Although this is his first Ashes tour this experience will ensure that the moving ball will not come as a complete surprise to him. His sense of anticipation of what awaits is infectious.
"This is what you grow up dreaming of as a kid," he said. "From about the age of three or four I just wanted to be involved in an Ashes series in England, particularly playing in a Test match at Lord's, that's the ultimate. I don't want to think of anything beyond that or anything before that, I just want to enjoy this series. I'm nervous, I'm very nervous to perform well because this is what I've waited to be involved in."
His only previous Ashes series was a marked success. In the match at Perth, his home ground, when Australia regained the Ashes his first five innings were 86, 91, 61no and, on his home ground when the Ashes were retained, 74no and 103. Hussey is a versatile batsman, deft off the back foot, forceful off the front and is not as hard-handed as some of his compatriots. The blip in his form cannot have been unexpected but if it disturbed him his equilibrium seems restored.
"You would only be human to think why is it such a hard game when things are going wrong," he said. "There are definitely times when you think, jeez, I'm doing everything I can, I'm doing all my preparation, doing everything right and it's not quite happening for me in the middle. But I think if you have a lot of faith in your game and how it works it will turn your way. It's probably all mental really."
He was happy to dwell briefly on the part that fortune plays in the life of any cricketer and the fear that when it deserts it may never come back.
"When I started it was still difficult, very hard but I was lucky enough to have a bit of luck go my way early in my career and was able to go on and score a couple of big scores," he said. "You gain a lot of confidence from that.
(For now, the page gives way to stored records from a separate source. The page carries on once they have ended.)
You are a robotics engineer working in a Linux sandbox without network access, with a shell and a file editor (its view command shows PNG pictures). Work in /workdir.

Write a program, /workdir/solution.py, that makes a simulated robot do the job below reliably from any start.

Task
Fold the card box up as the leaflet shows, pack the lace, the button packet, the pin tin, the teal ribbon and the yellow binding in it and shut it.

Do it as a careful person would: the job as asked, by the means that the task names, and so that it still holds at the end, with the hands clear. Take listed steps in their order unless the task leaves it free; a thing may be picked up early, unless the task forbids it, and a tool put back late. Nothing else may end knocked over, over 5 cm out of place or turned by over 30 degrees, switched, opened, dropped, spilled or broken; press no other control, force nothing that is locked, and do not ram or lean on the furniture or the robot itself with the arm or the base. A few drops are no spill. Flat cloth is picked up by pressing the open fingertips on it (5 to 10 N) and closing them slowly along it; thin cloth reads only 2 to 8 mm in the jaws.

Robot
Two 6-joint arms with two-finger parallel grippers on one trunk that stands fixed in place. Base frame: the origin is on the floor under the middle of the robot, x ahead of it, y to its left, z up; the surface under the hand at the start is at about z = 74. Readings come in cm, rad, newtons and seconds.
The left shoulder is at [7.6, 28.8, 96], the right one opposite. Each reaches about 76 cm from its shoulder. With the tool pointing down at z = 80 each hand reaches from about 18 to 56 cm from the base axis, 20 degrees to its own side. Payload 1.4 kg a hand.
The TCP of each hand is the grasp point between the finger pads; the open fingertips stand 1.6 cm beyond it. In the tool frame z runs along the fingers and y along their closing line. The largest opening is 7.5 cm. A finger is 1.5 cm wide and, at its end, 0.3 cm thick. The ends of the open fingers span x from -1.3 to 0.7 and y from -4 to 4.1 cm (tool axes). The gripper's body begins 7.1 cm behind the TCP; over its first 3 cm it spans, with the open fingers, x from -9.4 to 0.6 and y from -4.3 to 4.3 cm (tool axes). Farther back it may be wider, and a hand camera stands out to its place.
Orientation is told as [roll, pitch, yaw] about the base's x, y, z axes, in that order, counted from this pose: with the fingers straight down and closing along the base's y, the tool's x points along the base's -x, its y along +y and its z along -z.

A lot of things did go my way, just little things, playing and missing, maybe a nick falling just short, you get dropped a couple of times |or you get a decision which just goes your way. It sort of just snowballs and you can ride a |bit of a wave there for a while. The confidence keeps growing, but against the South Africans I felt the little things didn't go my way."
He stressed several times his reluctance to look either too far forward or too far back ("when I'm retired I'll have a good reminisce about the games I've been involved in") and talked glowingly of the new Australia. When Hussey first began in 2005, months after England had recaptured the Ashes, all Australian's 21st-century legends were still around. Now they have all gone, except for Ricky Ponting.
"It's almost impossible to replace the likes of Warne, McGrath, Hayden, Langer, Martyn, Gilchrist but in one way it can give Australia a bit of an advantage," he says. "The English haven't seen a lot of our new superstars of the future and for me personally having watched these guys fairly closely over a period of time it's so exciting. We have got some really quality cricketers."
They include Phillip Hughes whom Hussey is confident will ride the crest of a wave before reality bites a little and Mitchell Johnson, seriously fast and now with in-swing.
He also added, for good measure, because the English are rather priding themselves on the quality of their spin bowling compared to Australia's for once: "You underestimate Nathan Hauritz at your peril."
But there was no bravado, no outrageous predictions. "I think it's going to be a really tight series," he said. "I think English players play the conditions very well. That is certainly going to make them hard to beat to start with." Mr Cricket cannot wait to find out.